The Research Process: Getting It Out the Door

This summer I’m writing a series of posts about the curriculum of the research process, from the initial idea to the development of a complete draft. This final week, I’m focusing on how to know when it is really time to hit ‘submit’ on your manuscript – and how to get there.

As scholars, we face a serious challenge when communicating our findings to the world. We can get so in our heads about an idealized perfect draft that may never exist that we can leave our manuscripts in limbo while we endlessly tweak and edit and wordsmith them. Editing is not so much a process of transforming the first draft into the idealized perfect version as moving the draft along until it’s good enough to go out. If nothing else, don’t let the perfect be the enemy of the good. Some quick tips to move a draft along are:

  • Cut your darlings: The advice my high school literature teacher taught me has stayed with me ever since – at least 20 percent of what we write in a first draft needs to be cut or rewritten. The prose may be beautiful, but it is more important that your work is clearly explained.
  • Change the font size and type: If you get stuck on a particular section, changing the font size and type changes the information that your brain is processing. It’s new, and therefore interesting! Don’t bore your own brain!
  • Start in a fresh document: If a section is being particularly difficult, open a blank document and copy (never cut) the offending material. Break it into paragraphs and tackle each paragraph. Do the paragraphs flow? Do you repeat yourself? Did you actually explain the concept or are you mentally filling in details? Are you missing transitions? This revision process will destroy the version you started with – and moves it closer to a draft that you can share with others.

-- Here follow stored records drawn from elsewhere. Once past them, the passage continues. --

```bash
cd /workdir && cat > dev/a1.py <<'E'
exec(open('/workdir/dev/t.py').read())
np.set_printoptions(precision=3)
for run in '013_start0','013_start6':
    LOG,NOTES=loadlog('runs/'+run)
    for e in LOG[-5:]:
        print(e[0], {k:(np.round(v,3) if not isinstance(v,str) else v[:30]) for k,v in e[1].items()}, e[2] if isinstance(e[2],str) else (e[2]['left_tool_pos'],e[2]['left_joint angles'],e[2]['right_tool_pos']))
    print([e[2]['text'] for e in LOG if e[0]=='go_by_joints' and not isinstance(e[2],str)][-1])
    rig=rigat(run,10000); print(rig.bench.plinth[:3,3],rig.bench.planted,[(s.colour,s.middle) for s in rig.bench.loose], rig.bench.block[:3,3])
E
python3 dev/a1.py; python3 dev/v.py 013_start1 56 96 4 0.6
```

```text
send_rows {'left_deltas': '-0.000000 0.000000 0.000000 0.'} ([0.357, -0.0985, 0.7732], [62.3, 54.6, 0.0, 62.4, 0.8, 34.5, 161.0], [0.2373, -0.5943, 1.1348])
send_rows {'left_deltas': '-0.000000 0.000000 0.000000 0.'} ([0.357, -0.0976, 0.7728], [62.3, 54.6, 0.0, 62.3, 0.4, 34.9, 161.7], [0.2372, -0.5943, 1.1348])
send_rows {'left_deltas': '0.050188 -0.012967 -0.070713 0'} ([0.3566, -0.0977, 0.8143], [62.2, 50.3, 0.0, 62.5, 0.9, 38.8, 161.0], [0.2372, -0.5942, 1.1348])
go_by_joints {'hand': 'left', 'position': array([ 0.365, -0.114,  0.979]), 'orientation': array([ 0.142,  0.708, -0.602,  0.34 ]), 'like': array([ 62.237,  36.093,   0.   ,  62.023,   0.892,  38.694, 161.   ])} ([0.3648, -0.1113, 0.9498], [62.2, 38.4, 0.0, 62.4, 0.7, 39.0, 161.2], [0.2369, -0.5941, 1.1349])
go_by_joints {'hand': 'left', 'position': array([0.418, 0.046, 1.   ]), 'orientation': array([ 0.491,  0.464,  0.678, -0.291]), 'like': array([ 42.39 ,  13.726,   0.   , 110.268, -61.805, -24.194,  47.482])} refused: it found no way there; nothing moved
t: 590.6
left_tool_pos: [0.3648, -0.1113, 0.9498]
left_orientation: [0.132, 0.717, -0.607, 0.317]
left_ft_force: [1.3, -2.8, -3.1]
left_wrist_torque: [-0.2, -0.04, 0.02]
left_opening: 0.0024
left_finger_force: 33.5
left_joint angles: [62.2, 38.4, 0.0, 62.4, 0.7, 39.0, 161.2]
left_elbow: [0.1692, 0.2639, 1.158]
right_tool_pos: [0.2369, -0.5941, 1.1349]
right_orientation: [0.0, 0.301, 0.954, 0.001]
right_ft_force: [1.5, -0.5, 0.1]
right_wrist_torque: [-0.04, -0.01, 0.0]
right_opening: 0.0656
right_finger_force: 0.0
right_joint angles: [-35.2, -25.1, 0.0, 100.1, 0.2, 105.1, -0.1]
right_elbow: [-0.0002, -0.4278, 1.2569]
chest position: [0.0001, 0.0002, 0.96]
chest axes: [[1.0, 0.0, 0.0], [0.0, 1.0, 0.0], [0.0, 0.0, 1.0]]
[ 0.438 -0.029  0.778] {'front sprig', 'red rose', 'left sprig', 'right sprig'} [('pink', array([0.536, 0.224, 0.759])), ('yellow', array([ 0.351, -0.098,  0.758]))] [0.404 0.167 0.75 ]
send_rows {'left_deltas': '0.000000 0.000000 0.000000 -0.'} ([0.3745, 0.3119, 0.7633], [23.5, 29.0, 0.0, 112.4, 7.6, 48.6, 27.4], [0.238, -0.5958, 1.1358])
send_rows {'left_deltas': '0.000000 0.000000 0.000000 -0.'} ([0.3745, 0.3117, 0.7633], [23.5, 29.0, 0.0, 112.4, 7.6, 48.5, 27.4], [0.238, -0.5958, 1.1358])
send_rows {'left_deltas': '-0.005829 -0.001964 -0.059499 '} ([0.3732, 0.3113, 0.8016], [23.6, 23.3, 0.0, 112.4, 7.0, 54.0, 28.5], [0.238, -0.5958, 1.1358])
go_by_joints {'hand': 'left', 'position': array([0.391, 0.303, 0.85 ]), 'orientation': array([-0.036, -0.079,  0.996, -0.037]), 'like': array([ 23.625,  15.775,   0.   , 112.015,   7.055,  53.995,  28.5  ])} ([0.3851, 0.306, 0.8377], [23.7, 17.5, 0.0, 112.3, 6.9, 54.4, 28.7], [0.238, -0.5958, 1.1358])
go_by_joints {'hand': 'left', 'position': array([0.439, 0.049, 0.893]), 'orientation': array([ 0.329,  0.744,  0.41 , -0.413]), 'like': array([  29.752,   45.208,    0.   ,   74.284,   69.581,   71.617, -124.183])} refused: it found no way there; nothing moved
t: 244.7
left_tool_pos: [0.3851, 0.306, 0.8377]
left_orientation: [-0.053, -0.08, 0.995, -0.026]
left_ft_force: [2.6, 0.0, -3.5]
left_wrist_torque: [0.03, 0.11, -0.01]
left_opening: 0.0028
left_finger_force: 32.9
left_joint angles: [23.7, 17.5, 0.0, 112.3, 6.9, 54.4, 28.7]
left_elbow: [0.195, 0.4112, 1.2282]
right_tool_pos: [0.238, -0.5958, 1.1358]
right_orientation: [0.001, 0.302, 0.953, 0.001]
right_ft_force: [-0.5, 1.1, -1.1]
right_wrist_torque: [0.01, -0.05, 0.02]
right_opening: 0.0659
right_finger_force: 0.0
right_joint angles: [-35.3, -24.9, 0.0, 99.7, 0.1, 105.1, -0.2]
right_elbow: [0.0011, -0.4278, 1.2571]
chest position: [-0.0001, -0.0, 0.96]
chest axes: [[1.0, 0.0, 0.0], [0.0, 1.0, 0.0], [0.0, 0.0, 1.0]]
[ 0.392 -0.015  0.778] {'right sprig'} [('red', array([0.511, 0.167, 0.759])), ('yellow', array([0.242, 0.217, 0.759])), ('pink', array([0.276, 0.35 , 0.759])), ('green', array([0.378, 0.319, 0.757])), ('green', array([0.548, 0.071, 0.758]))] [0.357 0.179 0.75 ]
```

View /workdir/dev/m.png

I have rarely felt so seen as an academic as with The Good Place’s Chidi Anagonye, a character who spent 18 years working on his ethics manuscript. Another character tells him, “You’re a brilliant guy, Chidi, but you just kept revising and rewriting and adding words to your title. I think you just twisted yourself up into a knot.”

Just like Chidi, at some point we have to make the decision to send our papers out. Sending papers out is especially important for junior scholars, including job market candidates. “Sending the paper out,” however, doesn’t mean sending it straight to a journal for review. I use the following ladder for sending a paper out, which reduces the stakes of each step into low marginal costs:

  • Presenting your work and getting feedback from discussants: This is a first-round step that everyone knows, but it’s worth emphasizing. You also don’t have to wait for conferences to send your papers out to friendly eyes who can give you high-level feedback on whether you are missing an important paragraph or to remind you about the new-new-new difference-in-difference technique that just dropped.
  • Ask a trusted senior scholar for comments: This step is a free pass at getting comments from someone who thinks like reviewers in your field without the added cost of a possible desk rejection or rejection after a long-awaited round of reviews.
  • Proofreading and copy-editing: Pay for a copy-editor to look over your paper! Even strong writers use copy-editors because once we’ve read and re-written our papers ten times, we no longer see the issues with it. Copy-editors are professionals who are there to help. Job market candidates should definitely hire a copy-editor before sending their job market paper out, because the marginal cost of a copy-editor is the same as it would be before sending it out to a journal but the marginal benefits are much higher.
  • Journal submission: Just Do It. At this point, it’s off your desk and you can work on the next paper.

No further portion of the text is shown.